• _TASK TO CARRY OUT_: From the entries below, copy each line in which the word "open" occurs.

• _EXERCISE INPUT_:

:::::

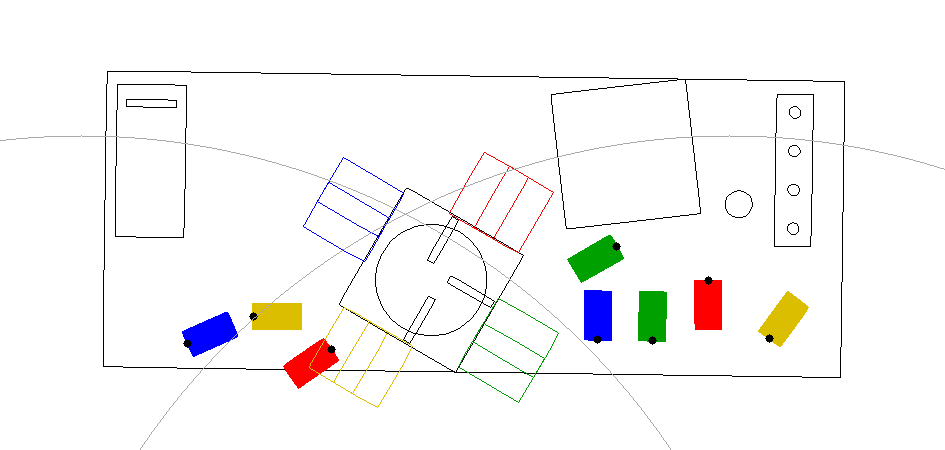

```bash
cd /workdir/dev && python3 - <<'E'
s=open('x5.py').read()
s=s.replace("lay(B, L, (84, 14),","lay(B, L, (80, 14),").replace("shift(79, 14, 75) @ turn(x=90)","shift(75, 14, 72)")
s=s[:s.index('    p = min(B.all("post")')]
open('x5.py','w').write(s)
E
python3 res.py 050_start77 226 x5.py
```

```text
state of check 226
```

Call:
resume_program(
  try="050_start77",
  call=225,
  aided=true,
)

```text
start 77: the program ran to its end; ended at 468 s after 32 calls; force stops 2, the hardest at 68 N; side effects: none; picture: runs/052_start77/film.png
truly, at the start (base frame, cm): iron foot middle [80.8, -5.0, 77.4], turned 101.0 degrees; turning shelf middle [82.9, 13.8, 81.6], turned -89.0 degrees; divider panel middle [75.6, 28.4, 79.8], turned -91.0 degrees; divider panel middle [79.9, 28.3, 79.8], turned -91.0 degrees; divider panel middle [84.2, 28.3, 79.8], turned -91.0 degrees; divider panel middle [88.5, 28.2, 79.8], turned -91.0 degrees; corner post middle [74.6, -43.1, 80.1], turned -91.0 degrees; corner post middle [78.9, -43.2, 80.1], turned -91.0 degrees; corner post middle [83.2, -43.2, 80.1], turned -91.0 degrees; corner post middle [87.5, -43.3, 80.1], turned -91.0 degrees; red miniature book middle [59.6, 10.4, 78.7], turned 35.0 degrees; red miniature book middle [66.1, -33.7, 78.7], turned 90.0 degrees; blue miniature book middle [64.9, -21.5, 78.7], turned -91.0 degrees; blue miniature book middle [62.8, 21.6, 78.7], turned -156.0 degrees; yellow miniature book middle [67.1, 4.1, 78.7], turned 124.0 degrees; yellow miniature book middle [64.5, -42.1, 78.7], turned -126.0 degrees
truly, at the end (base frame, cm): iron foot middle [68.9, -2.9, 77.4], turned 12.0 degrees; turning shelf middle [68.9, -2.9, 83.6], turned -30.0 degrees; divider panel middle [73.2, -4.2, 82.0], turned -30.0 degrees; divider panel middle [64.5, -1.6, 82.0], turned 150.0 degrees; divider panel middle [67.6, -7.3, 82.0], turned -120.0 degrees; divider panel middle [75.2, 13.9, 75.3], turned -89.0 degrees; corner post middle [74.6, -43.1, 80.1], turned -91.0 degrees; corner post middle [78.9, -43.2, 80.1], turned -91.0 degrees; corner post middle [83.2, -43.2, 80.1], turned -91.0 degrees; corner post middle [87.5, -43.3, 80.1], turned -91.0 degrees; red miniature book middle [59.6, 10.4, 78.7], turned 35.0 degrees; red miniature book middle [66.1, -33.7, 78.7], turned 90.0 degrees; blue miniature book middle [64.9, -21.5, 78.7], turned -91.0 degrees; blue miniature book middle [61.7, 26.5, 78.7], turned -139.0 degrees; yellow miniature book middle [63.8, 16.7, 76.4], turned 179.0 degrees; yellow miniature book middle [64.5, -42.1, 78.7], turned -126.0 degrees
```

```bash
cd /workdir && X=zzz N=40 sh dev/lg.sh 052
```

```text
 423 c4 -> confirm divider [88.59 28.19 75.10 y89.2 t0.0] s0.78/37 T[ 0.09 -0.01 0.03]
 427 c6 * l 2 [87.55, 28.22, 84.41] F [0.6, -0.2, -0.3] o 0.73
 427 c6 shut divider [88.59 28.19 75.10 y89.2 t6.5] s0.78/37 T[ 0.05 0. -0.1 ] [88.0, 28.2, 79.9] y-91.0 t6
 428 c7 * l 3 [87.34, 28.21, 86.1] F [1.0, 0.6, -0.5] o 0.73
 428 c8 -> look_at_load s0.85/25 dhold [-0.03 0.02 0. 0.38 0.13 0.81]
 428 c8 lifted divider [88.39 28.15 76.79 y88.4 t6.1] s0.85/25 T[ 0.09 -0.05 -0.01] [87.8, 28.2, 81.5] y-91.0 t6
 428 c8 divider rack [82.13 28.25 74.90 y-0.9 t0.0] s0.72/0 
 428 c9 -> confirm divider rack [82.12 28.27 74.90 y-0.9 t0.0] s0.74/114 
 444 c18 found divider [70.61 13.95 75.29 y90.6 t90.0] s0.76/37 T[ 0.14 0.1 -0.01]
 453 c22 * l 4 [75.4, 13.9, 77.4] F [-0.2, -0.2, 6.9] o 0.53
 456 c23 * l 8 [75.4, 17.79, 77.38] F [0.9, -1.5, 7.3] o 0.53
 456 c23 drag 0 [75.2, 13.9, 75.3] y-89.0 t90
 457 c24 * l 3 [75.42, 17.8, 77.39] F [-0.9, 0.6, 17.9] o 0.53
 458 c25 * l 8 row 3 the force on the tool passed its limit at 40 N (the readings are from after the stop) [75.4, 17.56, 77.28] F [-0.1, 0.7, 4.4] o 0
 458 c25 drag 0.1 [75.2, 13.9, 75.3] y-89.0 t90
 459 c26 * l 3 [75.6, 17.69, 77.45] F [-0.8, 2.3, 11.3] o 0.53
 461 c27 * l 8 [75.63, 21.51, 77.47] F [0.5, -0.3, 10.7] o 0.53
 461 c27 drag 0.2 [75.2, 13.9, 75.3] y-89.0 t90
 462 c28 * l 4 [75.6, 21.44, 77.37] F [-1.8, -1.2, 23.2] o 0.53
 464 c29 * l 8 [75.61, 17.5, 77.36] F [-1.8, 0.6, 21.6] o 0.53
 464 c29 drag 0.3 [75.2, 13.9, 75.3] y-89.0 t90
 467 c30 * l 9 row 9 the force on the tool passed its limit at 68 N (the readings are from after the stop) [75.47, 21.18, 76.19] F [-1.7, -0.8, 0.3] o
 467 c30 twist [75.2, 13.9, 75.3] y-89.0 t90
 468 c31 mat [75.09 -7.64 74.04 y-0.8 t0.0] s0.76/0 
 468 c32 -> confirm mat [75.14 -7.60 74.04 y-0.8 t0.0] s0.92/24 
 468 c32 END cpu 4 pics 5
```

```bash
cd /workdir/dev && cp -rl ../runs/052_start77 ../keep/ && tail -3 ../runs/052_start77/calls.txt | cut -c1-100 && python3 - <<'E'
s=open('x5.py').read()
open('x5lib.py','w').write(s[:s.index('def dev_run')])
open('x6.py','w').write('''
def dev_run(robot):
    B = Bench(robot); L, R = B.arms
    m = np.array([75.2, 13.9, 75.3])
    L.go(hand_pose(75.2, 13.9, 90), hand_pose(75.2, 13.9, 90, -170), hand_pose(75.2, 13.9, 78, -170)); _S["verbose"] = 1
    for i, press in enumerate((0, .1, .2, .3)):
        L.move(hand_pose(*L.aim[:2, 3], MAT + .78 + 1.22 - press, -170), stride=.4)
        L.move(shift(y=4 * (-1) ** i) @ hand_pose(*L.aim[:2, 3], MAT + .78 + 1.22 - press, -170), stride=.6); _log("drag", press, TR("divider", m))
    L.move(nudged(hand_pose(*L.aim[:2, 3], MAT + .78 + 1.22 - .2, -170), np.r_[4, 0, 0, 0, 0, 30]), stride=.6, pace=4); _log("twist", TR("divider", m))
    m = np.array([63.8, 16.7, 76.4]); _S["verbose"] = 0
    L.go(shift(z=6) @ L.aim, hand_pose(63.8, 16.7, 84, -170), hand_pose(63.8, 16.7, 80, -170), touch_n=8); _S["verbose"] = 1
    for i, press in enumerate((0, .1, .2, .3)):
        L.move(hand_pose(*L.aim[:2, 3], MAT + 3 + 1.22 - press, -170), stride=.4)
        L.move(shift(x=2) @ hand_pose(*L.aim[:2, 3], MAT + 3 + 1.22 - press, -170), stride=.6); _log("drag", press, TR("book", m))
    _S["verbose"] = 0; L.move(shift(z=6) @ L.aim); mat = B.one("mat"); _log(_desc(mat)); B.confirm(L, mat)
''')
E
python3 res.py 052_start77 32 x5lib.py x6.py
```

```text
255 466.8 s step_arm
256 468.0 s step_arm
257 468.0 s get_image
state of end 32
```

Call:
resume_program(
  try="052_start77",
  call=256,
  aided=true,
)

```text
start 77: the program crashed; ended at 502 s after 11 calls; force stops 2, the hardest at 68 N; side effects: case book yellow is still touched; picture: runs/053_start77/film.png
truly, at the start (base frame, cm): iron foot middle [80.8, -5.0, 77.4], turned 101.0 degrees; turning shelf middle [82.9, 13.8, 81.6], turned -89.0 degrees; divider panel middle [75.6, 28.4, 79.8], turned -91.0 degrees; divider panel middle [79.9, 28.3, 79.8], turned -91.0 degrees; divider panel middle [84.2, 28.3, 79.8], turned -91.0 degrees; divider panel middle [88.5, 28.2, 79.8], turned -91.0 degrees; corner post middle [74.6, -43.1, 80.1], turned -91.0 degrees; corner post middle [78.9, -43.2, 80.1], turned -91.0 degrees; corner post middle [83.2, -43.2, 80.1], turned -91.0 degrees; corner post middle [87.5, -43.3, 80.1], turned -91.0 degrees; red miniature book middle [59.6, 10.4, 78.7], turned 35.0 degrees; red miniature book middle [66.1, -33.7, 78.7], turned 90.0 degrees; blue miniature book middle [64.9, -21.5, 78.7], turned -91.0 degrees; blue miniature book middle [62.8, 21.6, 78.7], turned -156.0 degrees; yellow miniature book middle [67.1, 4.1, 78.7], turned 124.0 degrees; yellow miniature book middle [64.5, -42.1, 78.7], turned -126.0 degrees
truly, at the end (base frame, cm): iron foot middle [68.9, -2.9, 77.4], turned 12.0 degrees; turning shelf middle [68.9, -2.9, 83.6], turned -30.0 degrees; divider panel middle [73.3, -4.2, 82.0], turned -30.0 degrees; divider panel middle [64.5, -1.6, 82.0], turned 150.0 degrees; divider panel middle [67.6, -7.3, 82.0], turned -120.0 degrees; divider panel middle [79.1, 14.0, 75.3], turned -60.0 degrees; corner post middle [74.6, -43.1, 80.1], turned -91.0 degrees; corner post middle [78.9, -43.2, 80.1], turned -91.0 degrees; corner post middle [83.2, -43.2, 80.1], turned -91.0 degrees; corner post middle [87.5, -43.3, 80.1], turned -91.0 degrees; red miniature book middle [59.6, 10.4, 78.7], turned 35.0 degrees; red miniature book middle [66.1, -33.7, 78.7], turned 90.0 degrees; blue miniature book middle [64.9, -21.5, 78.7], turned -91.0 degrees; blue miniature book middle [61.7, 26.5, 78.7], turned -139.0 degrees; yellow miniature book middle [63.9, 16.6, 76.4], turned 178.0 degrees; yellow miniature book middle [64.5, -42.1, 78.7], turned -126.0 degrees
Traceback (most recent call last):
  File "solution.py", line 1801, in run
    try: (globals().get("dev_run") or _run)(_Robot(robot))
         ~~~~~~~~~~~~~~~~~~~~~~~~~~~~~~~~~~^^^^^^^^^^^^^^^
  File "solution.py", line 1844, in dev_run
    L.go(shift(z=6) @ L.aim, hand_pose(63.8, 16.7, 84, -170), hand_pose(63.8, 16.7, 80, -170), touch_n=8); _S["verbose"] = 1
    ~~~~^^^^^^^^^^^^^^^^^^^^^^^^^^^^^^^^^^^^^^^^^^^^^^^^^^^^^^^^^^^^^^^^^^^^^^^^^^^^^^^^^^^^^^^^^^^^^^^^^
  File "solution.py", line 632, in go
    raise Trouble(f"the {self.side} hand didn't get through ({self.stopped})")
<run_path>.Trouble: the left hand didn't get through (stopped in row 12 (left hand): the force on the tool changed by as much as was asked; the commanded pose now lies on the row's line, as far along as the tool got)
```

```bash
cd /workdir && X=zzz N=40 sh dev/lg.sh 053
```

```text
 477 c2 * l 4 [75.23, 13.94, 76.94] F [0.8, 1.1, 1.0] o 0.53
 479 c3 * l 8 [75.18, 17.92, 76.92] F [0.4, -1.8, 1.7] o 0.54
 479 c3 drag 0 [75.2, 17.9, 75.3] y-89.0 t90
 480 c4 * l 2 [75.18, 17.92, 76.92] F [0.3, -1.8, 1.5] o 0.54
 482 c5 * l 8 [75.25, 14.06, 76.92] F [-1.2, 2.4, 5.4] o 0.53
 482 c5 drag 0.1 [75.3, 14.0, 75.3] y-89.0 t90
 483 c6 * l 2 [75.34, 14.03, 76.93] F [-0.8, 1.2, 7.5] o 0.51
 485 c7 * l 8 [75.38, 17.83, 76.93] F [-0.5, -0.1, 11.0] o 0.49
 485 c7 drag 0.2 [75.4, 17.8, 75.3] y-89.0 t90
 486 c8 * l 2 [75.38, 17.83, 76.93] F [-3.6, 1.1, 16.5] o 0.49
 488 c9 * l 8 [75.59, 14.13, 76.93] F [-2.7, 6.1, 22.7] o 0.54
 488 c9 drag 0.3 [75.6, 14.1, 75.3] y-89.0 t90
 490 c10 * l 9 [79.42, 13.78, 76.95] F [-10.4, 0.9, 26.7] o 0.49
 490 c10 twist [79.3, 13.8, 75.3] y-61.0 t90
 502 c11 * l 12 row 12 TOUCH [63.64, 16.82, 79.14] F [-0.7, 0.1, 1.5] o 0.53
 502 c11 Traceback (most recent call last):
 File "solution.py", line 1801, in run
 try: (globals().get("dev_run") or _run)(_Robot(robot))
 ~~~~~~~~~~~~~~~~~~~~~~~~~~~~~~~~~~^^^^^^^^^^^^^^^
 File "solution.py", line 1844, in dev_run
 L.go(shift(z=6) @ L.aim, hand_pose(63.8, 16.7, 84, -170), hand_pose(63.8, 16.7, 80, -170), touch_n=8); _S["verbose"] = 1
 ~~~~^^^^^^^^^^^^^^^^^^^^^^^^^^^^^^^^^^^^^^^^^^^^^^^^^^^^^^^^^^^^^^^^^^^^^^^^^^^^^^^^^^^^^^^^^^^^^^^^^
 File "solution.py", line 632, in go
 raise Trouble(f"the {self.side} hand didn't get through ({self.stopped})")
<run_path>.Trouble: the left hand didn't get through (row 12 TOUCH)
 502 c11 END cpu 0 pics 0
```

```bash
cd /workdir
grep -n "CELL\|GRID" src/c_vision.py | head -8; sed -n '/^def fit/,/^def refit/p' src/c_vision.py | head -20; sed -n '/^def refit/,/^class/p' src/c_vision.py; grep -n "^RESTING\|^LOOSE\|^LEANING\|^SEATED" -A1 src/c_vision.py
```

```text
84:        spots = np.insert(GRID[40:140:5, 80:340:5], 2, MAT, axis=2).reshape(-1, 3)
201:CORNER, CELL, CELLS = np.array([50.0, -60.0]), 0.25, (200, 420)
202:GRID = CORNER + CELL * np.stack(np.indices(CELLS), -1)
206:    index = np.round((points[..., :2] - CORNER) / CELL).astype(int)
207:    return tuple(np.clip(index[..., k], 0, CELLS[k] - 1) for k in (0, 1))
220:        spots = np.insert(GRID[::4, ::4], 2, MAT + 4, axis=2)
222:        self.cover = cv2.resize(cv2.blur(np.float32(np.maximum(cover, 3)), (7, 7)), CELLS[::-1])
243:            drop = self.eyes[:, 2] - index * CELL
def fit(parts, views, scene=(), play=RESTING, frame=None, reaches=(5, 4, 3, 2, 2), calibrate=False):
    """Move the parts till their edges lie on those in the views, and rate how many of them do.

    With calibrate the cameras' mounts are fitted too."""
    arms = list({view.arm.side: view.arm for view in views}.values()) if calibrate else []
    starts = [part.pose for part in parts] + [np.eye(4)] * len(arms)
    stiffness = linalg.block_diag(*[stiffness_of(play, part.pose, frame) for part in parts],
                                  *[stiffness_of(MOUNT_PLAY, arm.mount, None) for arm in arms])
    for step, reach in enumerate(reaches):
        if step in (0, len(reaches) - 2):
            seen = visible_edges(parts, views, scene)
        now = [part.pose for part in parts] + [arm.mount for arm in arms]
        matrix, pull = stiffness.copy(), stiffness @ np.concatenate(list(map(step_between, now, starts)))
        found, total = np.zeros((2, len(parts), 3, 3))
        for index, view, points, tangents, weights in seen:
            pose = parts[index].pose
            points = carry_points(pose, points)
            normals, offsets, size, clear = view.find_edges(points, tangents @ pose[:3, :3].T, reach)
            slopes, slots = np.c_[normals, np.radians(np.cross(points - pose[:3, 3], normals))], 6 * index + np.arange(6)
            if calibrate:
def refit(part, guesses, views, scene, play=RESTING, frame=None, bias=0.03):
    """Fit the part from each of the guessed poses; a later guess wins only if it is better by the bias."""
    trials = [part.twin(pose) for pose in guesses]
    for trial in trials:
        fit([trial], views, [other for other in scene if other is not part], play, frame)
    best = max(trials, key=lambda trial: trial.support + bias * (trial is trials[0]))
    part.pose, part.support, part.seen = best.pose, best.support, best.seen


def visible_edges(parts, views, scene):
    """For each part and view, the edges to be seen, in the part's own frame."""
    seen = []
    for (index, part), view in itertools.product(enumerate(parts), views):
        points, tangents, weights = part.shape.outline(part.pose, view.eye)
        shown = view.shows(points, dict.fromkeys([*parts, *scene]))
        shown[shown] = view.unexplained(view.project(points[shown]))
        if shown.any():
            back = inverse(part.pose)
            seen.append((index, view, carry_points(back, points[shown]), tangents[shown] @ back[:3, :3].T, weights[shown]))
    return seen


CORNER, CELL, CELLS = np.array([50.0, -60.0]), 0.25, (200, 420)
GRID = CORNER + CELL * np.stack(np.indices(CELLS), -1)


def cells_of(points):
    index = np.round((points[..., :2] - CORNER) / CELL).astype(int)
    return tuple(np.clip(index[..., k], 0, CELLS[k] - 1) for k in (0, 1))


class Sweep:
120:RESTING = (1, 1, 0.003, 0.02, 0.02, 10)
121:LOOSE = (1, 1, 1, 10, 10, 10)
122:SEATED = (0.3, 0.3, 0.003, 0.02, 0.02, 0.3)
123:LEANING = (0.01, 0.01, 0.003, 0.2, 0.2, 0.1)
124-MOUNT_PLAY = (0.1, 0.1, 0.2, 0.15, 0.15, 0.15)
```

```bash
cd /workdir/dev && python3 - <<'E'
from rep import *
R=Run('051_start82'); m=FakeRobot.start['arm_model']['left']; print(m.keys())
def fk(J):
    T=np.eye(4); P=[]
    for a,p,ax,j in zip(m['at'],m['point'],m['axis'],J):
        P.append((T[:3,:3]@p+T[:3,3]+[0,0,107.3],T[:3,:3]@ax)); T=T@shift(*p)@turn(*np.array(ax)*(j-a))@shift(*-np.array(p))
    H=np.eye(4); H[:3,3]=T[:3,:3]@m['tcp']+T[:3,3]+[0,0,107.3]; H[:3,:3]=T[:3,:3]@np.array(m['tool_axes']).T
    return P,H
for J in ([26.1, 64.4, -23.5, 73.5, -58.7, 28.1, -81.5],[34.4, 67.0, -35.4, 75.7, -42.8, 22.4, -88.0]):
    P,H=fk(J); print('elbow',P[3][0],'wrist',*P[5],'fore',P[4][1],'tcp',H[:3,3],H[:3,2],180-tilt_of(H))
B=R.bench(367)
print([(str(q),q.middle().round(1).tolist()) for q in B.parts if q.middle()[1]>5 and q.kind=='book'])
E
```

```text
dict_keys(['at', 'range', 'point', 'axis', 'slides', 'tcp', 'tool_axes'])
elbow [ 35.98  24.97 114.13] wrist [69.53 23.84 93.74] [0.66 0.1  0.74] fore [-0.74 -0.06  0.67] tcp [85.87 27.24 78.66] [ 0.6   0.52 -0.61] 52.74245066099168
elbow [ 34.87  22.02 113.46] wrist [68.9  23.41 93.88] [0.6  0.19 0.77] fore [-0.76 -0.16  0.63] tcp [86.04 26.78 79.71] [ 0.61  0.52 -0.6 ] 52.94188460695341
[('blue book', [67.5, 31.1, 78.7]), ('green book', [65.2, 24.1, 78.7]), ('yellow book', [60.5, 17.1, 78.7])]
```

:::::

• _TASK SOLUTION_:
s=open('x5.py').read()
open('x5.py','w').write(s)
s=open('x5.py').read()
open('x5lib.py','w').write(s[:s.index('def dev_run')])
open('x6.py','w').write('''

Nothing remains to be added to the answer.